This Mediterranean Chicken & Grain Power Bowl brings together vibrant colors, balanced nutrition, and refreshing flavors in one wholesome dish. Designed for those who appreciate clean eating without compromising taste, this bowl combines lean protein, hearty whole grains, creamy avocado, crisp vegetables, and a zesty homemade dressing. It is rich in fiber, healthy fats, and essential nutrients, making it an ideal choice for lunch, post-workout refueling, or a light dinner. Every ingredient contributes a unique texture and flavor, creating a satisfying and nourishing meal you’ll want to make again and again.

Ingredients
Base
- 1 cup cooked whole grains (farro, barley, or brown rice)

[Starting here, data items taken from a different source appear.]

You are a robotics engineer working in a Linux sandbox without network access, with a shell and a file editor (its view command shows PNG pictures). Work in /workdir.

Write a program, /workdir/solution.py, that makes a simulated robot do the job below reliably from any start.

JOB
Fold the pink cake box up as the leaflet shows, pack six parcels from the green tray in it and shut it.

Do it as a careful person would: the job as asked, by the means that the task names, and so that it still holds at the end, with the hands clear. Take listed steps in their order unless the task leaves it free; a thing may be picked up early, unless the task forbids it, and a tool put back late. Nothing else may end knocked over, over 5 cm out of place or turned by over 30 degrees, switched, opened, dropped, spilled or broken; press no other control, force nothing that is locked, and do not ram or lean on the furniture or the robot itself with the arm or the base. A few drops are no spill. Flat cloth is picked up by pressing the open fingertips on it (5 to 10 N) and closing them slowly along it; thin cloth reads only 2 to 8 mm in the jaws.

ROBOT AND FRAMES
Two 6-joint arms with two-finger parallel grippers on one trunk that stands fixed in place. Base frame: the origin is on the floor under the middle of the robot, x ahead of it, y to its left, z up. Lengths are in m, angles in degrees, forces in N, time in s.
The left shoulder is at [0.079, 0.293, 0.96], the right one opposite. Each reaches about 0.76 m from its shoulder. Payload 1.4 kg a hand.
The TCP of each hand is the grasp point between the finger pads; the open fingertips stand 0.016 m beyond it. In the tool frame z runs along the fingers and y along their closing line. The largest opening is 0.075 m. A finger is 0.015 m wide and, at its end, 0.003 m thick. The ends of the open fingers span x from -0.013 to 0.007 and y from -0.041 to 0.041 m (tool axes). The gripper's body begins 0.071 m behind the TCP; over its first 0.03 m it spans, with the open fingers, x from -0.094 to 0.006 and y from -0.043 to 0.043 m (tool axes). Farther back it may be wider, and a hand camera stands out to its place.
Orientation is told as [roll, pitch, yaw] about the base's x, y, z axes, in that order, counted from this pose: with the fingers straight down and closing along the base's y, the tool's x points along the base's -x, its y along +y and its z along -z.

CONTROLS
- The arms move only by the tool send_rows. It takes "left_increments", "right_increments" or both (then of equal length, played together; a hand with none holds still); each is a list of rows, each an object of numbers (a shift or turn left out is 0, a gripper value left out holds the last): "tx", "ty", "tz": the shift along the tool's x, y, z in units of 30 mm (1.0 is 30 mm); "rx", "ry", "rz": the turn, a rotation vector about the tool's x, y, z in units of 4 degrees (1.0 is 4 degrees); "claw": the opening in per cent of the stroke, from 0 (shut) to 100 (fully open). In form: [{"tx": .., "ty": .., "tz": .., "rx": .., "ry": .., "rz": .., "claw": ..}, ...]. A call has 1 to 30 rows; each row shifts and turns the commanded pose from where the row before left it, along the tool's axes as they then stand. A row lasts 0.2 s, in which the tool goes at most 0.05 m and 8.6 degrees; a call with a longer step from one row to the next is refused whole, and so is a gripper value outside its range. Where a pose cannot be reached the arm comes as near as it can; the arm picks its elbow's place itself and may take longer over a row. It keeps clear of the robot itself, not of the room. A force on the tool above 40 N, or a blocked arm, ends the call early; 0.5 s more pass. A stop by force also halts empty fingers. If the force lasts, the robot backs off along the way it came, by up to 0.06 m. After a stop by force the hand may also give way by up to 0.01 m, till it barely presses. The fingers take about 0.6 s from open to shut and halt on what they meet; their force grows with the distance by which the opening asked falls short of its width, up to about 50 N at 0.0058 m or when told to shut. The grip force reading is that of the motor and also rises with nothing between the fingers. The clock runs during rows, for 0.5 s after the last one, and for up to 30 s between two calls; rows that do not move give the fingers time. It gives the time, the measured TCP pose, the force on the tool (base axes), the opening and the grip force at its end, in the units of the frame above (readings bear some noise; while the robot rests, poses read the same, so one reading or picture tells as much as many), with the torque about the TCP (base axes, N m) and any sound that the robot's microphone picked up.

- 1 cup arugula or mixed salad greens
Proteins
- 1 cup cooked chicken breast, diced
- 2 boiled eggs, halved
Vegetables & Add-Ons
- 1 avocado, diced
- 1 cup cherry tomatoes, halved
- ¼ cup red onion, finely chopped
- ¼ cup mixed olives
- ¼ cup feta cheese, crumbled
- 2 tablespoons fresh parsley, chopped
Dressing
- 3 tablespoons extra virgin olive oil
- 1 tablespoon lemon juice
- 1 teaspoon Dijon mustard
- 1 garlic clove, finely minced
- Salt and pepper to taste
Method
1. Prepare the Base
Begin by spreading fresh arugula or mixed greens at the bottom of a wide salad bowl. Next, add the cooked grains on one section of the bowl. Allow the grains to cool slightly before assembling, as this helps preserve the crispness of the fresh vegetables and greens. Fluff the grains with a fork to maintain their light texture.
2. Add the Protein
Place the diced chicken breast neatly in another section of the bowl. The chicken should be cooked until tender and lightly seasoned with salt and pepper. Arrange the boiled eggs at the center of the bowl. Their rich, creamy yolk enhances the overall texture of the salad and provides an additional protein boost.
3. Layer the Vegetables
Add the cherry tomatoes, diced avocado, red onions, and olives in separate sections around the bowl. Keeping them divided allows each ingredient to retain its flavor and texture. The tomatoes bring juiciness, the avocado offers creaminess, and the olives add a sharp, briny counterpoint.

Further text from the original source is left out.